NHL Trade deadline 2010

All of the hockey enthusiasts were holding their breath in anticipation. Where would the major moves take place? Would my favourite team lose or gain a star? Which team would give up and cash out their biggest names for draft pics and prospects? Which would take the risk and get some overpriced "veteran leadership" to make it to the playoffs?

At the end of the day, one big disappointed sigh. Hardly any remarkable trades were made. And all the biggest by far, already before the Olympics break. The teams clearly in decided to play it safe and not shake the roster. The teams clearly out didn't have anything to sell. The teams on the playoff bubble were too scared to mix it up or couldn't find a partner to make major trades. Well, at least we'll have very tightly integrated teams fighting for playoff spots this time. That might even be better for the fans.

Some random picks from me here. Case Vesa Toskala. A somewhat fairytaleish rise from San Jose backup to the number one goalie in the biggst hockey town in the planet in Toronto followed by a sad story of being traded a couple of times under trade deadline and landing as the backup of Miikka Kiprusoff. One of the few guys that will keep on playing 75 games a season. A fellow Finn with merits to share. A guy from the same home town in Finland. Vesa will unfortunately (from a Finnish fan point of view) end up sitting off the back of his shorts in Calgary.

Defencemen Lubomir Visnovsky and Ryan Whitney changed teams EDM-ANA. I can't see any point in Anaheim making this move. Players have similar attributes, but Whitney is a young horse where Visnovsky already a veteran. I guess this is the old merits talking. Anyway, I'd say this is good for Edmonton's rebuilding plans.

Colorado dumped Vojtek Volski. Can't wrap my mind around that either. The guy has been great for a few seasons, supercool in shootouts, one of the leading scorers in the team, still young and improving and whatnot. That one slipped off pretty cheap. Peter Mueller quite likely has talent and a decent future in NHL ahead of him, but still..

Pre-olympics trades were interesting, Toronto getting Phaneuf and putting all on this one card.
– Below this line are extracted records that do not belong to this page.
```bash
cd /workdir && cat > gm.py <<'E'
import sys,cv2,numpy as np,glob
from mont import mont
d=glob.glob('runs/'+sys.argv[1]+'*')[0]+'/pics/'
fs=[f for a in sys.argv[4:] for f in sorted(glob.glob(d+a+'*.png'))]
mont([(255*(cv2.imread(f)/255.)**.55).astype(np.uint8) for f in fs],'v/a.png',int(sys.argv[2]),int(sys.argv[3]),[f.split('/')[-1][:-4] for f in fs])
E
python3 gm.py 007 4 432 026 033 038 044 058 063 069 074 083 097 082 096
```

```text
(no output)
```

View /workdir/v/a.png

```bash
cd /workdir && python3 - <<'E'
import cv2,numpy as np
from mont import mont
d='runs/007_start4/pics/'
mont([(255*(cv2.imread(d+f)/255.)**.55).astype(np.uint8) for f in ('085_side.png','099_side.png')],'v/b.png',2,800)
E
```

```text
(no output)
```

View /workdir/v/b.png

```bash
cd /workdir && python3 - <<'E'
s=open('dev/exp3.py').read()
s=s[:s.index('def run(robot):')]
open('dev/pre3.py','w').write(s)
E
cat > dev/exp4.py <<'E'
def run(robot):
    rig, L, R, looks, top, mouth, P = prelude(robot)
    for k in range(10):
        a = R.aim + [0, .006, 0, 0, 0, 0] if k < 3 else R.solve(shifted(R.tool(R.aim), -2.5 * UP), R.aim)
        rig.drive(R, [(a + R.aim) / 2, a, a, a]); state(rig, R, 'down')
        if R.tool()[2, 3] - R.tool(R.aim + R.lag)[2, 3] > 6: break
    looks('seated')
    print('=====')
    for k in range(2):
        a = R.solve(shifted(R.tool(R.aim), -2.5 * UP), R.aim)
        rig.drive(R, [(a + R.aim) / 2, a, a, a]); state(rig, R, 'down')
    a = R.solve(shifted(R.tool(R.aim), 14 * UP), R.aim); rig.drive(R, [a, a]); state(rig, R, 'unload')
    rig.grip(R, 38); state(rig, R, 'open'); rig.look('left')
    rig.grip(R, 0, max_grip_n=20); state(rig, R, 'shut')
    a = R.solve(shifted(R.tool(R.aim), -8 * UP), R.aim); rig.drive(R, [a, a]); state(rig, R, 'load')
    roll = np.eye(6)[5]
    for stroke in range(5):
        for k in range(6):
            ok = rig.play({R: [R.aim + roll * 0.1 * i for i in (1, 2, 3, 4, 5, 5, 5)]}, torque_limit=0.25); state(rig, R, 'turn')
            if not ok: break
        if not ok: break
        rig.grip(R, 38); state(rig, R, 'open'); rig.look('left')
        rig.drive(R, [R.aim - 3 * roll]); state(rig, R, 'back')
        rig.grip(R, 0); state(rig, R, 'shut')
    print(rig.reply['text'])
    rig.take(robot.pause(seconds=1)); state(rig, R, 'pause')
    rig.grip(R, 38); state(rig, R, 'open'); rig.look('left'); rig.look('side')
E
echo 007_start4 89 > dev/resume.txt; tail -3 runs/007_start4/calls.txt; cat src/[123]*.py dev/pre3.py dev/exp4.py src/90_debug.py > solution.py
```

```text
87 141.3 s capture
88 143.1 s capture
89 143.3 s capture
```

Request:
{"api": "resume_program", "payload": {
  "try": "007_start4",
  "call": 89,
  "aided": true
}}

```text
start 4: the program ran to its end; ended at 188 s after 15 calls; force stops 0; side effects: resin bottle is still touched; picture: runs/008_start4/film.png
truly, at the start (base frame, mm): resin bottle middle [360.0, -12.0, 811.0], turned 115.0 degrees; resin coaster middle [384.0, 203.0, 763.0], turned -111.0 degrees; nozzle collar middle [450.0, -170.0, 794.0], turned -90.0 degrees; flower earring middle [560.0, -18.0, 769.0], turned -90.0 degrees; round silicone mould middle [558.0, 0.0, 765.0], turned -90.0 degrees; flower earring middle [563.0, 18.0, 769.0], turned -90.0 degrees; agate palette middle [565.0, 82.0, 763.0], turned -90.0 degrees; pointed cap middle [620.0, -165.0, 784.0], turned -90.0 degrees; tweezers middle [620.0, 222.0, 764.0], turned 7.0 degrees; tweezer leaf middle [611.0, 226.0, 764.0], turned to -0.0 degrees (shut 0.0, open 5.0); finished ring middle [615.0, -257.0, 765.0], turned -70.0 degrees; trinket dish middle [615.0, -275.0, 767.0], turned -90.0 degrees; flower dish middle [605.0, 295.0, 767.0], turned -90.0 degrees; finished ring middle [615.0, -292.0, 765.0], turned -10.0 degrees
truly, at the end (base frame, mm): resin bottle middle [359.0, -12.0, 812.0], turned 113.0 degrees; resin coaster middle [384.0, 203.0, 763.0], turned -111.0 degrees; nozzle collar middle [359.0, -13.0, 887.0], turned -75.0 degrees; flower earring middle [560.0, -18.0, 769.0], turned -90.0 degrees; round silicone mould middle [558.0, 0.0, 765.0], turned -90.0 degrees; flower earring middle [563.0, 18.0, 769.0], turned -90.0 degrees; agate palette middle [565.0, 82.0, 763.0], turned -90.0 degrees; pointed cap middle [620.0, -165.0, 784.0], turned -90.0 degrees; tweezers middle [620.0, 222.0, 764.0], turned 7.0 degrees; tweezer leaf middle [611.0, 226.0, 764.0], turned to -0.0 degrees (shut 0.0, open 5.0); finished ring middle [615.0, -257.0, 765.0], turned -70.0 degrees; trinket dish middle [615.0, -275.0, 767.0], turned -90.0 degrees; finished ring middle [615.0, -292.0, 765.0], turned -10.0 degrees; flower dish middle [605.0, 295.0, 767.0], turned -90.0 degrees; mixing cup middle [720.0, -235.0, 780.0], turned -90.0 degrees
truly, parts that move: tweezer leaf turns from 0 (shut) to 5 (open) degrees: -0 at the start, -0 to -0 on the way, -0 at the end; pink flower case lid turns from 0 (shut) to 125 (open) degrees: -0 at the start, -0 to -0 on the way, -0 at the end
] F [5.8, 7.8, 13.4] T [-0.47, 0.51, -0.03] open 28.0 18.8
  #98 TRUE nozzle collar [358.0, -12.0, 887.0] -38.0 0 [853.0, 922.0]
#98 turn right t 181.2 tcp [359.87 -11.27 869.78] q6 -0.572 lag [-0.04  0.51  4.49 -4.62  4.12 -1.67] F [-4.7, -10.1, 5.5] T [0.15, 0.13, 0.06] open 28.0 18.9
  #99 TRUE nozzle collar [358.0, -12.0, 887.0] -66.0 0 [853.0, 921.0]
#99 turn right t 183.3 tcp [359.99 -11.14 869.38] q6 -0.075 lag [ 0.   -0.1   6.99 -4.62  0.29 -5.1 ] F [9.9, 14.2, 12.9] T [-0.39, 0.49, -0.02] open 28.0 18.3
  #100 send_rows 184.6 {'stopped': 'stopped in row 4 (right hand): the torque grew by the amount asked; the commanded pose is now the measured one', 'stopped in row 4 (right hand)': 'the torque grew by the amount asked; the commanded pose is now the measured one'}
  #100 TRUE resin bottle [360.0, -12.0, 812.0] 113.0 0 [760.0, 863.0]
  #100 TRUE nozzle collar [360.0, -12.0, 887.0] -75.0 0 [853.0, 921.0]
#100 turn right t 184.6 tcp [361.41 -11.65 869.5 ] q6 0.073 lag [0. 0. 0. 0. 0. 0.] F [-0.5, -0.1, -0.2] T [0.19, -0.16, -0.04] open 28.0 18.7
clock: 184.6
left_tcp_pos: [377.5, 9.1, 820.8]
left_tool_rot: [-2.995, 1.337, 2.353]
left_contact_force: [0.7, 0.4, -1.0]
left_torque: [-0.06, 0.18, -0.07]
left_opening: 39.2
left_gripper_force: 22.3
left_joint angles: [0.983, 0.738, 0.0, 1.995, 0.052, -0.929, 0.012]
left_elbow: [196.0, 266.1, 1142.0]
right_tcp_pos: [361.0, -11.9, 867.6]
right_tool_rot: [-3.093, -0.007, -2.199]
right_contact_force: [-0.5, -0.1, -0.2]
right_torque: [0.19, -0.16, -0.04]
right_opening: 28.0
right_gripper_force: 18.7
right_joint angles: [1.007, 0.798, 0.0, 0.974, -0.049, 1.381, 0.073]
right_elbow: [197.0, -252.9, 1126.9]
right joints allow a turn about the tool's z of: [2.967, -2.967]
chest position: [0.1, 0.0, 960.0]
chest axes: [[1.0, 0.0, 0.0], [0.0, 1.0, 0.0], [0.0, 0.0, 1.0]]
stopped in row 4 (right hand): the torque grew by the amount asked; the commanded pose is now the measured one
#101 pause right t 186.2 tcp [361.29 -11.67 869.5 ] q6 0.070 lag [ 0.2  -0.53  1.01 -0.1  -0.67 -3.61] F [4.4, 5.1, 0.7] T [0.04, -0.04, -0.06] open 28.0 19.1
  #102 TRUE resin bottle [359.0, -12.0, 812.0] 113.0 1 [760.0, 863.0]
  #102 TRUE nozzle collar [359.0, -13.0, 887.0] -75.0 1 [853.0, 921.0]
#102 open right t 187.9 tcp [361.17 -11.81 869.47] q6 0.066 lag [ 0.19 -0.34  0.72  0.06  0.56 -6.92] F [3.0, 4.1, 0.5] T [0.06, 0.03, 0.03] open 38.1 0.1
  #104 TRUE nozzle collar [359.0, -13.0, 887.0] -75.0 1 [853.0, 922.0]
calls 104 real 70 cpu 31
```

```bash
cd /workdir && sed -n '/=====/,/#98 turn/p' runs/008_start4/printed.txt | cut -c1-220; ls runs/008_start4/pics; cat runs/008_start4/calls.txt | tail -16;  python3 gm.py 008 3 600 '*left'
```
Rangers swapping underachievers with Calgary. And last but not the least, New Jersey trying to integrate a superstar, bigger-than-the-team sniper artist Ilya Kovalchuck to a very tight, system-first team with dicipline above all. Kovalchuck could do it all, skate, hit, score, defend if he finds the right motivation. With that sort of package, New Jersey could well be off for a long cup run this year.

In conclusion, the trades were nothing special this year. The big guns of Washington, Pittsburgh, San Jose, New Jersey and Chicago will prevail and wrestle for the cup in a "league of their own". Surprises may come by Vancouver and Philly. Others can't take the heat this season.